VwGH vom 17.12.2019, Ra 2019/18/0344
Betreff
Der Verwaltungsgerichtshof hat durch die Vorsitzende Vizepräsidentin Dr.in Sporrer, den Hofrat Dr. Sutter und die Hofrätin Dr.in Sembacher als Richterinnen und Richter, unter Mitwirkung des Schriftführers Mag. Wuketich, über die Revision des Bundesamtes für Fremdenwesen und Asyl, gegen das Erkenntnis des Bundesverwaltungsgerichts vom , W159 2217940-1/16E, betreffend eine Asylangelegenheit (mitbeteiligte Partei: Y A), zu Recht erkannt:
Spruch
Das angefochtene Erkenntnis wird im Anfechtungsumfang (Spruchpunkte A.II. und A.III.) wegen Rechtswidrigkeit seines Inhaltes aufgehoben.
Begründung
1 Der Mitbeteiligte, ein somalischer Staatsangehöriger, stellte am einen Antrag auf internationalen Schutz, den das Bundesamt für Fremdenwesen und Asyl (BFA) mit Bescheid vom hinsichtlich der Zuerkennung des Status des Asylberechtigten abwies, dem Mitbeteiligten den Status des subsidiär Schutzberechtigten zuerkannte und ihm unter einem eine befristete Aufenthaltsberechtigung erteilte.

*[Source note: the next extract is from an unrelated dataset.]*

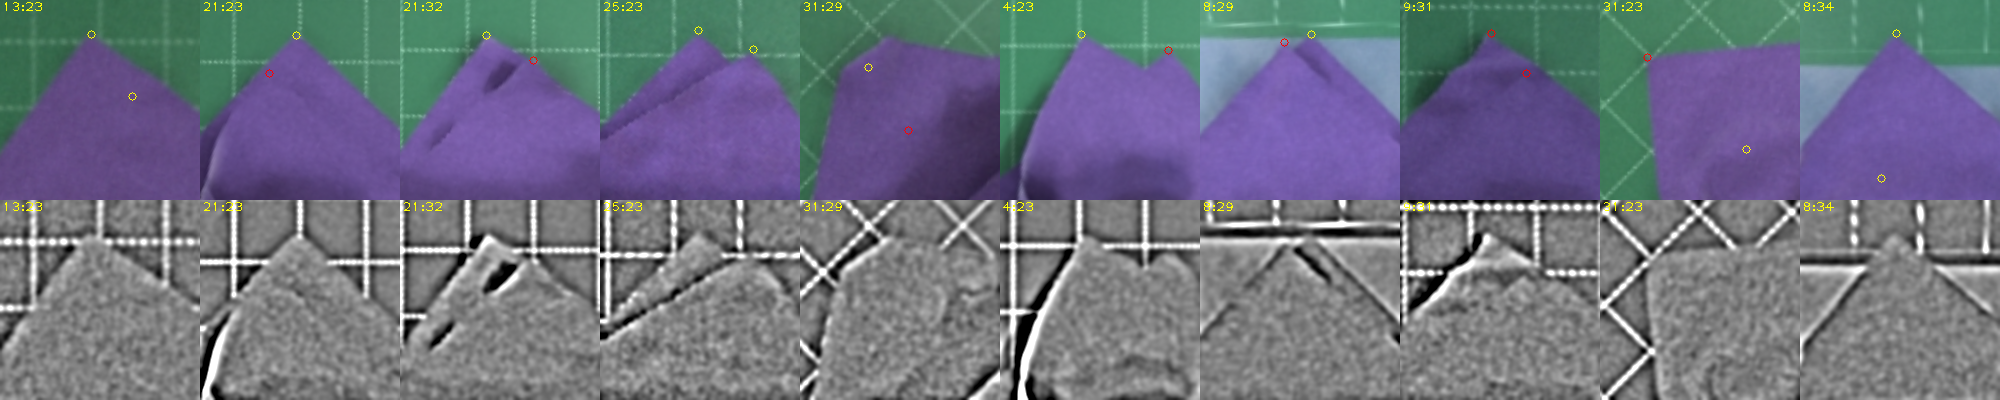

2 Infolge Straffälligkeit des Mitbeteiligten leitete das BFA im Laufe des Jahres 2019 amtswegig ein Aberkennungsverfahren ein. 3 Mit Bescheid des BFA vom wurde dem Mitbeteiligten der Status des subsidiär Schutzberechtigten gemäß § 9 Abs. 2 Asylgesetz 2005 (AsylG 2005) von Amts wegen aberkannt (Spruchpunkt I.) und ihm die befristete Aufenthaltsberechtigung gemäß § 9 Abs. 4 AsylG 2005 entzogen (Spruchpunkt II.). Das BFA erteilte dem Mitbeteiligten keinen Aufenthaltstitel aus berücksichtigungswürdigen Gründen (Spruchpunkt III.), erließ eine Rückkehrentscheidung (Spruchpunkt IV.) und erklärte die Zurückweisung, Zurückschiebung oder Abschiebung des Mitbeteiligten nach Somalia gemäß § 9 Abs. 2 AsylG 2005 in Verbindung mit § 52 Abs. 9 Fremdenpolizeigesetz 2005 für unzulässig. Zudem legte es eine Frist für die freiwillige Ausreise fest und erließ ein auf die Dauer von fünf Jahren befristetes Einreiseverbot. 4 Gegen diesen Bescheid erhob der Mitbeteiligte Beschwerde an das Bundesverwaltungsgericht (BVwG), die mit dem gegenständlichen Erkenntnis in Bezug auf die Aberkennung des Status des subsidiär Schutzberechtigten, die Entziehung der befristeten Aufenthaltsberechtigung und die Nichterteilung eines Aufenthaltstitels aus berücksichtigungswürdigen Gründen als unbegründet abgewiesen wurde (Spruchpunkt A.I.). Der Beschwerde gegen Spruchpunkt IV. des Bescheides wurde hingegen mit der Maßgabe stattgegeben, dass die Zurückweisung, Zurückschiebung oder Abschiebung des Mitbeteiligten in seinen Herkunftsstaat unzulässig sei (Spruchpunkt A.II.). Unter einem behob das BVwG die übrigen Spruchpunkte des Bescheides (Spruchpunkt A.III.). Die Revision gemäß Art. 133 Abs. 4 B-VG wurde für nicht zulässig erklärt (Spruchpunkt B.).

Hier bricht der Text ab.